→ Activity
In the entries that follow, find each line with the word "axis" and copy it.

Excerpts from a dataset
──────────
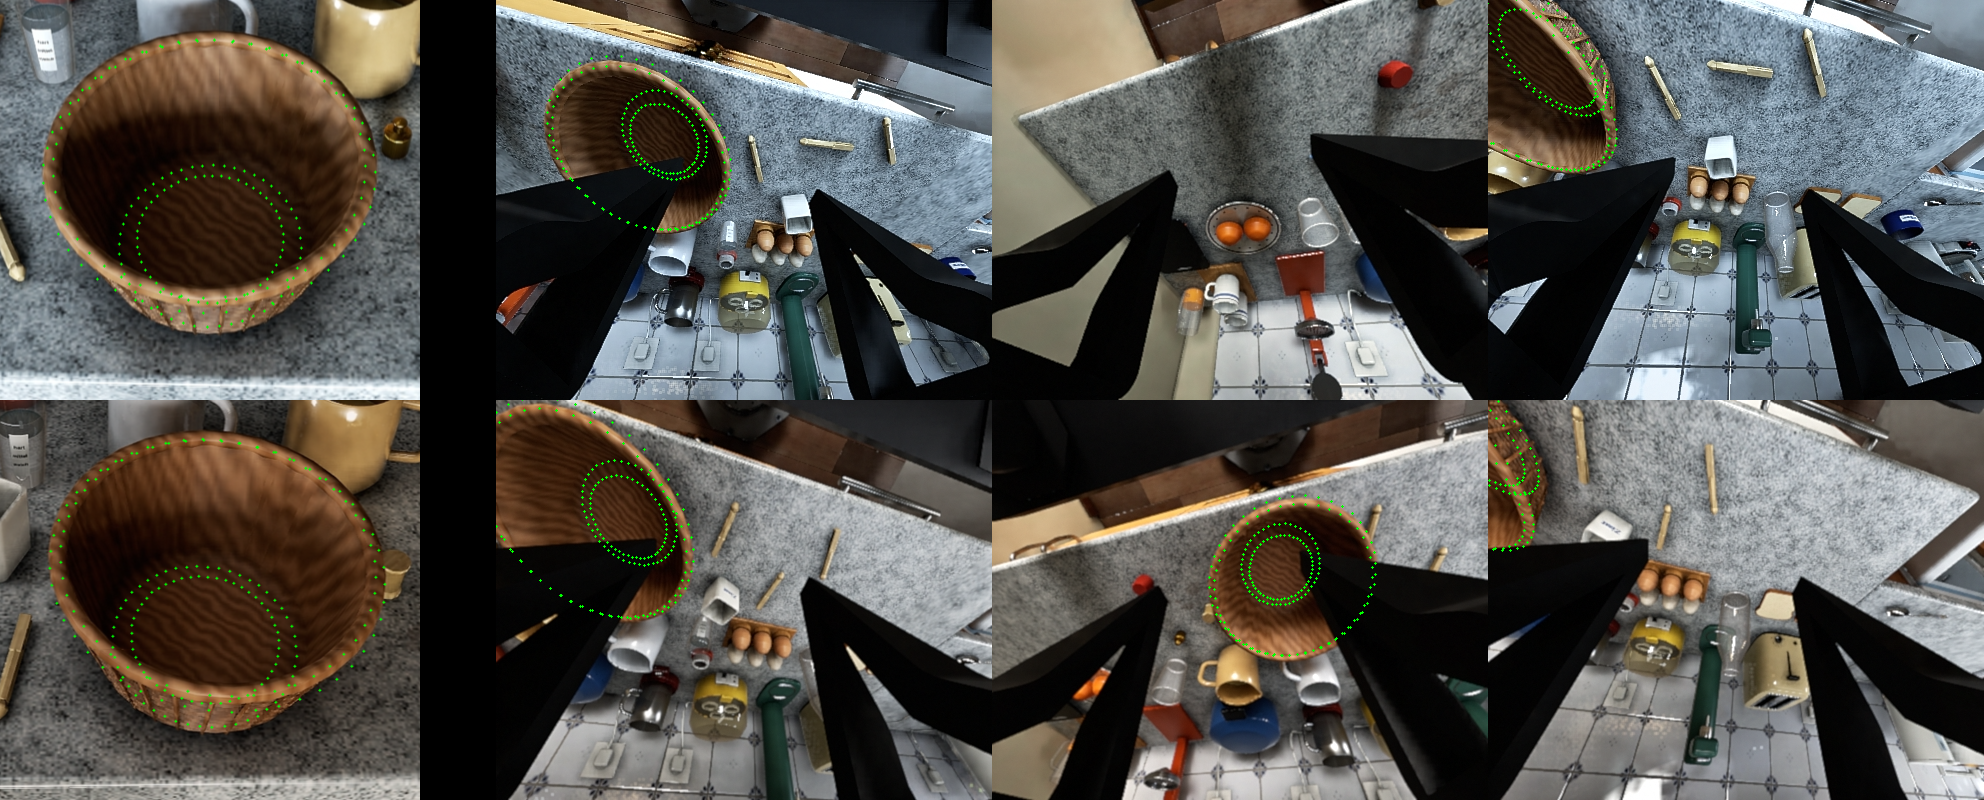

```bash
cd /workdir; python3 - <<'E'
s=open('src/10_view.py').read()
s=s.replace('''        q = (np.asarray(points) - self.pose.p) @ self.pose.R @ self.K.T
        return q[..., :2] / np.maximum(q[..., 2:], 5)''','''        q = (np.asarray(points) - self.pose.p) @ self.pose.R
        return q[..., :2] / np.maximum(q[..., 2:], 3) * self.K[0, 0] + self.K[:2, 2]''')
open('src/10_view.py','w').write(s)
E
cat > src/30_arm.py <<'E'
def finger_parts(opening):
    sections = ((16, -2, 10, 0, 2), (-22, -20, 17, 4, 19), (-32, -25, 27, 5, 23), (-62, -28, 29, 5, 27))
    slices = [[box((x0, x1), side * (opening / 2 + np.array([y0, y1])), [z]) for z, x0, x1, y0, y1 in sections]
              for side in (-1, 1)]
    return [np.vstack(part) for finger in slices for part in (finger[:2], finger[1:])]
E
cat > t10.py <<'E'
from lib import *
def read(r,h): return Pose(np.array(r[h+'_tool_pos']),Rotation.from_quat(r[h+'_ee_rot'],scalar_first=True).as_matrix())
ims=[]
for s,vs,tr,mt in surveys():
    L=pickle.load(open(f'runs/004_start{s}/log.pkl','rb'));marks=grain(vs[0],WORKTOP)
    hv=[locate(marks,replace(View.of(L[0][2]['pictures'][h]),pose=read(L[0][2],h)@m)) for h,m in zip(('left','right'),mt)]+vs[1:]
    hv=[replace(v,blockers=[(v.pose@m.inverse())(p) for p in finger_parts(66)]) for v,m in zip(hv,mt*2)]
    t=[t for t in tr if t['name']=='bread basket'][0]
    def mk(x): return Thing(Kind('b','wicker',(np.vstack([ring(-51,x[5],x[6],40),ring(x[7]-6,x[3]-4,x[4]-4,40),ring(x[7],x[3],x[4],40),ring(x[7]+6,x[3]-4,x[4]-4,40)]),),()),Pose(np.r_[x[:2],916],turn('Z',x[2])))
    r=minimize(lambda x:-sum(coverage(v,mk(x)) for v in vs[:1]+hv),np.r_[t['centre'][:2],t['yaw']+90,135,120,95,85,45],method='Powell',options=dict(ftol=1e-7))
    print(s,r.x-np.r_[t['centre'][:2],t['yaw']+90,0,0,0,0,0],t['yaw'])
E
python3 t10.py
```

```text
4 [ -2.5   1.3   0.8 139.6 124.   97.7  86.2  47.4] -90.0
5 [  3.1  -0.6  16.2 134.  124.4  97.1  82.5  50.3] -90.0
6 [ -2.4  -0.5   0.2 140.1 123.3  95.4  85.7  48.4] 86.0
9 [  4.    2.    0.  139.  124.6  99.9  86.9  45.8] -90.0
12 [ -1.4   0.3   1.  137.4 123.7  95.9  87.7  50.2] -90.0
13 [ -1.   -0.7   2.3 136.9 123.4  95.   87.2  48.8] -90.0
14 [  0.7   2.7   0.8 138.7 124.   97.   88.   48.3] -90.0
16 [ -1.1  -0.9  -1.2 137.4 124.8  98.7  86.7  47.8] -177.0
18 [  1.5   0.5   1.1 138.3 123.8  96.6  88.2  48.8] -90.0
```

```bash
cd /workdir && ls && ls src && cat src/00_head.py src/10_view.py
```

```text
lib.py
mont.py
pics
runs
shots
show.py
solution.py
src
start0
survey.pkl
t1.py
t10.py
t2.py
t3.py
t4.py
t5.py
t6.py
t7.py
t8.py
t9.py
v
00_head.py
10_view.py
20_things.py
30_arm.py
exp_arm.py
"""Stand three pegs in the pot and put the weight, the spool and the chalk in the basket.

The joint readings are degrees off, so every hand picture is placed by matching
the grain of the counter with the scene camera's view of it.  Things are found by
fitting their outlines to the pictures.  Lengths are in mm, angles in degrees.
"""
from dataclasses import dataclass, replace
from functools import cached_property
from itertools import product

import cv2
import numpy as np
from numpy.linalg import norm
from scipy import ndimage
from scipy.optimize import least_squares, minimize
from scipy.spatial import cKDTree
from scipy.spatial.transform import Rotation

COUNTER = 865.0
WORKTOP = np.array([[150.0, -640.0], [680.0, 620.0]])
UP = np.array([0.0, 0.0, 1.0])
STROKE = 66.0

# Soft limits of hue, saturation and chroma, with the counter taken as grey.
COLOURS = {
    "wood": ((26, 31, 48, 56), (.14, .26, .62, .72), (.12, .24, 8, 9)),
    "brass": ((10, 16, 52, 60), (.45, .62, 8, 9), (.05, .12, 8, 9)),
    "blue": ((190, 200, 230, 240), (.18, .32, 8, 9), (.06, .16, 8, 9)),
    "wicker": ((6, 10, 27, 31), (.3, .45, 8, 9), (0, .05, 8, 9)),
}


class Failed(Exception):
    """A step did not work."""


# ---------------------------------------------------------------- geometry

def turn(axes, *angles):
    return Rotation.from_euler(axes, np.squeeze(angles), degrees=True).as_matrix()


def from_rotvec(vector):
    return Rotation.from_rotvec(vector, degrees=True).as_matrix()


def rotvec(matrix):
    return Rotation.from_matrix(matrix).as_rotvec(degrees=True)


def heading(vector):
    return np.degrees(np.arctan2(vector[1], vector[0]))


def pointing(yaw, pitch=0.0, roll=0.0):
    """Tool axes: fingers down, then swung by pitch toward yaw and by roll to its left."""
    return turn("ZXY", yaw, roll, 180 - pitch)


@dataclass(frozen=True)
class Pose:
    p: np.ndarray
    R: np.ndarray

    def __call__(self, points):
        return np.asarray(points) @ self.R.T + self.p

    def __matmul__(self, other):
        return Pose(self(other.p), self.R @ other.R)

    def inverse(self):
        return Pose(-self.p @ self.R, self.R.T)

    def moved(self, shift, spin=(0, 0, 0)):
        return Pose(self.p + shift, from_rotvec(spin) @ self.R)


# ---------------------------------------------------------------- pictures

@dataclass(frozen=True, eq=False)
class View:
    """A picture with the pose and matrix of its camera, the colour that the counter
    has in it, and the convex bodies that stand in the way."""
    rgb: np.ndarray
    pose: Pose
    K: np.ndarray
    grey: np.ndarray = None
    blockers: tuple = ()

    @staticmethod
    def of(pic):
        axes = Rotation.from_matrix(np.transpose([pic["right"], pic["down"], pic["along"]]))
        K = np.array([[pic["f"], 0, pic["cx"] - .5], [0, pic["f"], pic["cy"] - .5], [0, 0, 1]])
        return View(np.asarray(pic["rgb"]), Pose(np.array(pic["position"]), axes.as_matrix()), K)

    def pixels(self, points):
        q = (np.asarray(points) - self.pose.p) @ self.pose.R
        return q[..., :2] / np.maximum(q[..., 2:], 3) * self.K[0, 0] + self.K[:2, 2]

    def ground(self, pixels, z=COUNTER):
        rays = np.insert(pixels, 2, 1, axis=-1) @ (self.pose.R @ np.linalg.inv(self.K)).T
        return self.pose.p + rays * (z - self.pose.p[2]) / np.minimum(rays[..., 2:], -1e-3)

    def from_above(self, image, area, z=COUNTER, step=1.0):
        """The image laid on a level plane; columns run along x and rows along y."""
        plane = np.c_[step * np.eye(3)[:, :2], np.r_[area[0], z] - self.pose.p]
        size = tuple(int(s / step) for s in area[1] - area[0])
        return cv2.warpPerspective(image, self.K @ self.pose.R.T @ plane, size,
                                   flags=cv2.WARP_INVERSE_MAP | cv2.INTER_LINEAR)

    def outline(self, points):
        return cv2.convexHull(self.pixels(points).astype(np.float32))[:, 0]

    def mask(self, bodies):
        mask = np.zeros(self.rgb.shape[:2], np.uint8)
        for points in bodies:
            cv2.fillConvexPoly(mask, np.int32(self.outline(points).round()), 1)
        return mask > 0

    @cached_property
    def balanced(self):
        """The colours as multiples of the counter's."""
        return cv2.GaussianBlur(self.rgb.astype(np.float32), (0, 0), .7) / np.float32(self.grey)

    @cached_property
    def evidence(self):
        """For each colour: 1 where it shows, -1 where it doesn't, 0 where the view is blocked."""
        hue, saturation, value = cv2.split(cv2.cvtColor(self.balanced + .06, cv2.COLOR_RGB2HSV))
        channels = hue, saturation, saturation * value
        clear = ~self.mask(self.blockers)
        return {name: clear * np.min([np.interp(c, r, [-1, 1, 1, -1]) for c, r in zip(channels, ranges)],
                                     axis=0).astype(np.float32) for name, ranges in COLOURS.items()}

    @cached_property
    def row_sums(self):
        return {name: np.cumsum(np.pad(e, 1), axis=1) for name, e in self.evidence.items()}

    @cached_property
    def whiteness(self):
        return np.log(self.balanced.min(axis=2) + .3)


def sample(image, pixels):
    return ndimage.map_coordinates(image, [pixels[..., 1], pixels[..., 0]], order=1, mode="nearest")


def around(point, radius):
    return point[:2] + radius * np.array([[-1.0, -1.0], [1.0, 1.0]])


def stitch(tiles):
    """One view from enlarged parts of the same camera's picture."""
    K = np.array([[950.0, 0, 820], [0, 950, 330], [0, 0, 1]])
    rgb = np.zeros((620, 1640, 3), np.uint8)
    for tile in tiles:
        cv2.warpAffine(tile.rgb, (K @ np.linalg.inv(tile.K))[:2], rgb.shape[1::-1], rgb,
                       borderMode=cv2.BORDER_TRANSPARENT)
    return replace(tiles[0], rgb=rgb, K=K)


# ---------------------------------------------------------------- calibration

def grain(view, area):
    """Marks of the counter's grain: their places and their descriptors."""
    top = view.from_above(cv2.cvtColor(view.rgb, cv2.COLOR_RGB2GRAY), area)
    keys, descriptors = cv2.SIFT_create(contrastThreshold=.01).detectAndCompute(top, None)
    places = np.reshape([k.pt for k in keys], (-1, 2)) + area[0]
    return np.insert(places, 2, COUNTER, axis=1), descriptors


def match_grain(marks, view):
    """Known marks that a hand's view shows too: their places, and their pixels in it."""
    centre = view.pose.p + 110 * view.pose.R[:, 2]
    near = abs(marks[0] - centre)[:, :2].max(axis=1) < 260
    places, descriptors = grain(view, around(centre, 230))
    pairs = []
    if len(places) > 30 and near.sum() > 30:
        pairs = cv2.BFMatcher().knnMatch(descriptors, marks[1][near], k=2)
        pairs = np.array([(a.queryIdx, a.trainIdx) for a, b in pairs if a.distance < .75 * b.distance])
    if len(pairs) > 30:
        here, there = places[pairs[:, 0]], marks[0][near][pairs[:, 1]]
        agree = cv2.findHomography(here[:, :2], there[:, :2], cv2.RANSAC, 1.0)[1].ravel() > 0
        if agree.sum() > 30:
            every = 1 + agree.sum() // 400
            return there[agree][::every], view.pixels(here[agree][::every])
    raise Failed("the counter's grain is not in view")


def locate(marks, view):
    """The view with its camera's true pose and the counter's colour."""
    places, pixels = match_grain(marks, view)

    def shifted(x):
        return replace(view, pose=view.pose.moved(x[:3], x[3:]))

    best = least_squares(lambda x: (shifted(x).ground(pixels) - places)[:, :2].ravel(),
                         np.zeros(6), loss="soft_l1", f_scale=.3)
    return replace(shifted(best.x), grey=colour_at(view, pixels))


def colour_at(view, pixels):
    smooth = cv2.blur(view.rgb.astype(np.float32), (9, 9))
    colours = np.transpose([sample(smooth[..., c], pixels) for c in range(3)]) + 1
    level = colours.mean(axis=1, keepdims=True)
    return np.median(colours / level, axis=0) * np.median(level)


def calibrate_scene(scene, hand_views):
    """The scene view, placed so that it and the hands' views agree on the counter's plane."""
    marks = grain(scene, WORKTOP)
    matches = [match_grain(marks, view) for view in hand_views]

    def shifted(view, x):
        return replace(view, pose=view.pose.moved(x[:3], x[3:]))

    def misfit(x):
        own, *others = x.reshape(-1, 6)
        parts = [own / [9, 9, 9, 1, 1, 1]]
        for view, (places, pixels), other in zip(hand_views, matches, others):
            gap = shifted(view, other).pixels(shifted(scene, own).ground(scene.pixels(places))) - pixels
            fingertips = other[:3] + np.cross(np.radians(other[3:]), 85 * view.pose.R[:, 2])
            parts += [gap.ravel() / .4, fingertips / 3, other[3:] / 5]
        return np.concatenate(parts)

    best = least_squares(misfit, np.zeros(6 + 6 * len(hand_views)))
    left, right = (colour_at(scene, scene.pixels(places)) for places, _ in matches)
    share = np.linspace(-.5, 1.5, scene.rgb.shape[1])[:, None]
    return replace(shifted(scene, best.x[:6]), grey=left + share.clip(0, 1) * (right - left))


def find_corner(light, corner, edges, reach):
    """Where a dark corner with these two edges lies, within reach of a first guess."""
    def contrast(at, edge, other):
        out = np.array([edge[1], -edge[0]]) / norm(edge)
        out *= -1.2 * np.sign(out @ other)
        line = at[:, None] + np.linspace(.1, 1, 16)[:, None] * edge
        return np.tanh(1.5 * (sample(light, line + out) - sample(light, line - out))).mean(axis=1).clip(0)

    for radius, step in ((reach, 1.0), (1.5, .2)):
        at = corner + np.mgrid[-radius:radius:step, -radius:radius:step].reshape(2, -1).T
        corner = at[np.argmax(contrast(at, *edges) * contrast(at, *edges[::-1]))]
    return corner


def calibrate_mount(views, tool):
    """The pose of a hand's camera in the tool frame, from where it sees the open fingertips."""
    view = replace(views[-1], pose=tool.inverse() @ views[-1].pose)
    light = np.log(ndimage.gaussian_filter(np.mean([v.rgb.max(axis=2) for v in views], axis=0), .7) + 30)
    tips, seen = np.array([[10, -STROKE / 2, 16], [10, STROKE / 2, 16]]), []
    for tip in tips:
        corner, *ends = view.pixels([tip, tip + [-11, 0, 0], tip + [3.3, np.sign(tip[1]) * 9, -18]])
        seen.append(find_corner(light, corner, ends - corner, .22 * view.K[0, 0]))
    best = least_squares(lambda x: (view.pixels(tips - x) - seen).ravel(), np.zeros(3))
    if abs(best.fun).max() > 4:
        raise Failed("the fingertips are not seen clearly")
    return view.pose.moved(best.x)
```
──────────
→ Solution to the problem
        rays = np.insert(pixels, 2, 1, axis=-1) @ (self.pose.R @ np.linalg.inv(self.K)).T
                                     axis=0).astype(np.float32) for name, ranges in COLOURS.items()}
        return {name: np.cumsum(np.pad(e, 1), axis=1) for name, e in self.evidence.items()}
        return np.log(self.balanced.min(axis=2) + .3)
    return np.insert(places, 2, COUNTER, axis=1), descriptors
    near = abs(marks[0] - centre)[:, :2].max(axis=1) < 260
    level = colours.mean(axis=1, keepdims=True)
    return np.median(colours / level, axis=0) * np.median(level)
        return np.tanh(1.5 * (sample(light, line + out) - sample(light, line - out))).mean(axis=1).clip(0)
    light = np.log(ndimage.gaussian_filter(np.mean([v.rgb.max(axis=2) for v in views], axis=0), .7) + 30)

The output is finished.